Nurturing your children's Interests from a young age

Visual Art

If your child has a penchant for doodling, invest in art materials for your home. Finger paints, clay, plaster of Paris and other supplies will be relatively cheap and will allow your child to express themselves artistically in their home environment. You can always give a helping hand and ensure that things don’t get out of hand (make it clear that drawing on the walls or floors is a no-go area). Also consider taking them to a local art museum to look at the works of great artists, or show them beautiful pieces online. If it’s rainy out, propose a day of coloring in. Printable works of the greats, like Picasso or Van Gogh are available online and allow your little ones fill the lines with their favorite colors. Alternatively, challenge them to draw something of their own. Propose pictures of them, their friends, you and siblings, your home. Anything that will get their imaginations running wild.

Nurturing your children's Interests from a young age

Theatre

Some kinds are content with reading books and watching films. They will accept the stories given to them, and that will be that. But some kids will be fascinated with imaginary worlds and realms that they have come up with themselves. They will want to put these into forms that you can understand. Propose that your child makes their stories and narratives into a play for you and your family to watch. If they have siblings, this will keep them occupied for hours. Once they’ve come up with their story, ask what kind of props they will need. You can then supply these or help them to make them. Any creative child will revel in this opportunity. So help them dress up and call the family together in the evening to watch the final production. Congratulate your child and let them know how brilliant their performance was. Don’t be surprised when they land the lead role in the school performance. They’ll be an acting professional before you know it.

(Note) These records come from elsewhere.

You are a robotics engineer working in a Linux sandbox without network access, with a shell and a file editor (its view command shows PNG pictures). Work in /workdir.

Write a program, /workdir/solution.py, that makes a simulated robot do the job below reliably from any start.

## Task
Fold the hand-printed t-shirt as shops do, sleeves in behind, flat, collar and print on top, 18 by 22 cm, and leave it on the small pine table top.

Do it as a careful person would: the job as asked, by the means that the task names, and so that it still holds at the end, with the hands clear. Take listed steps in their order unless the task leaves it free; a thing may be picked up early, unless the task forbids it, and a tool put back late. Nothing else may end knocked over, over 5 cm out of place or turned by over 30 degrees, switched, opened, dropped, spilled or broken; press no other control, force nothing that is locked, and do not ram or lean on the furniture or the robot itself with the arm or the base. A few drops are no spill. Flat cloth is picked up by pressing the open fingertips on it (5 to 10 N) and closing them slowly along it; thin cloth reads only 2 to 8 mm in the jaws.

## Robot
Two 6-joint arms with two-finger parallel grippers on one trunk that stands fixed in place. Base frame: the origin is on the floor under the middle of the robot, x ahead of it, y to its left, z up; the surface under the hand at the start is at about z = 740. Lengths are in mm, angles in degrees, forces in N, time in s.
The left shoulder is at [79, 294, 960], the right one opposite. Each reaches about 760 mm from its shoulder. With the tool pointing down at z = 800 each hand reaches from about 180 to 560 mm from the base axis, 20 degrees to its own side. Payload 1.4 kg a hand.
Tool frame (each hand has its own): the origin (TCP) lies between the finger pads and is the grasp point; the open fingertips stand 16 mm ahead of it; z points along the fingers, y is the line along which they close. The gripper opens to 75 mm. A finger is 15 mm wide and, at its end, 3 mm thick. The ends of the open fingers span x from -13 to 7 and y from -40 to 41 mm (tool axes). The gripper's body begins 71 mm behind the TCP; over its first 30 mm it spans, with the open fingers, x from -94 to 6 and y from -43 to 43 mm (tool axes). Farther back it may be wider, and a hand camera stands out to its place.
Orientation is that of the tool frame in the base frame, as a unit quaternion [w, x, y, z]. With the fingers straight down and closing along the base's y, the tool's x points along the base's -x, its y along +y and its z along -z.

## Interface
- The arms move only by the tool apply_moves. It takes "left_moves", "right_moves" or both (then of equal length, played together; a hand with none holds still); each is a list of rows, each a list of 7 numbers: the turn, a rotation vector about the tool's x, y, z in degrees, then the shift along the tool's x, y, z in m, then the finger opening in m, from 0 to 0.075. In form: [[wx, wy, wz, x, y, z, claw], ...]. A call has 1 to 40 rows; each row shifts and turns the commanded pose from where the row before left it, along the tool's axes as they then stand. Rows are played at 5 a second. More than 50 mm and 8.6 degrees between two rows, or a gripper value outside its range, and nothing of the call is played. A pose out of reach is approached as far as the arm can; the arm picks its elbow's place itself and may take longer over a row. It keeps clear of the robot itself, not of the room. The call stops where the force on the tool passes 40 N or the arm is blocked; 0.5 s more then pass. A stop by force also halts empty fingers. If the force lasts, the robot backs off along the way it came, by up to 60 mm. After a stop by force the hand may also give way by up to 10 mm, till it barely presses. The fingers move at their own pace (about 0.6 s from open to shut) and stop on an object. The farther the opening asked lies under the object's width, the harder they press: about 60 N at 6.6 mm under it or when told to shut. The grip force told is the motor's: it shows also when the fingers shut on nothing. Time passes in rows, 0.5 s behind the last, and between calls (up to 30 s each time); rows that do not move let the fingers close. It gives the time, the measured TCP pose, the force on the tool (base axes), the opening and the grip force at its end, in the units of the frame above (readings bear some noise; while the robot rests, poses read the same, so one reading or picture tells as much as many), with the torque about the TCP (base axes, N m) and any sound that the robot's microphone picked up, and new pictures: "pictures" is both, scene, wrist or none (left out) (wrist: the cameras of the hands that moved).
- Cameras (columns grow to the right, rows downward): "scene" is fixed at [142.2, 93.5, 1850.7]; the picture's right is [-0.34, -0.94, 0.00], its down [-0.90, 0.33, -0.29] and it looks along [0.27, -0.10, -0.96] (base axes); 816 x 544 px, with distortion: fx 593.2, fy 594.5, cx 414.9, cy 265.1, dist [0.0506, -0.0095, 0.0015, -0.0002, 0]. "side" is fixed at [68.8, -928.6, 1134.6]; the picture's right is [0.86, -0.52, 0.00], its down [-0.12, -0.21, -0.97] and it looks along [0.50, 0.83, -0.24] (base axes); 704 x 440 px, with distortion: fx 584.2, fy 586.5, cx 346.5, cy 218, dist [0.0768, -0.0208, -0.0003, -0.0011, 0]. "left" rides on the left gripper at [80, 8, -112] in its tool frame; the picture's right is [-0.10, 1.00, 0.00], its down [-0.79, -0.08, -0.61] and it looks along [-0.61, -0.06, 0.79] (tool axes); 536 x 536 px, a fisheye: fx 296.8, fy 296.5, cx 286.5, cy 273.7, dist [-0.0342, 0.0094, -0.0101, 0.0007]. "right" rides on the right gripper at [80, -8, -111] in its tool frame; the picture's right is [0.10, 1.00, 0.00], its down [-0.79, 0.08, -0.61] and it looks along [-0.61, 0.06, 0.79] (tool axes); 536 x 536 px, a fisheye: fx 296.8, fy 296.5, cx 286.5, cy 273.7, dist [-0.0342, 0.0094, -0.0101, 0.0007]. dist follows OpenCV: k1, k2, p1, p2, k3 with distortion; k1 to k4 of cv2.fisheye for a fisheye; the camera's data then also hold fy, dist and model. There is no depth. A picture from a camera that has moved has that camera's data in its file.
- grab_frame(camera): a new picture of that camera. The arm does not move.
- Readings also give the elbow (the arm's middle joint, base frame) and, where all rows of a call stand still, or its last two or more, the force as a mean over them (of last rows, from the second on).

Nurturing your children's Interests from a young age

Writing

Some children are a little more reserved. If your little one is shy, they might prefer writing stories over performing their internal narratives. So sit them down with a notepad and pen or pencil and let their imagination run free on the page. When they’re finished, sit down and read their work out loud with them. They will be excited that you’re showing an interest in their ideas. Make sure to do different voices for each character and encourage follow-on stories.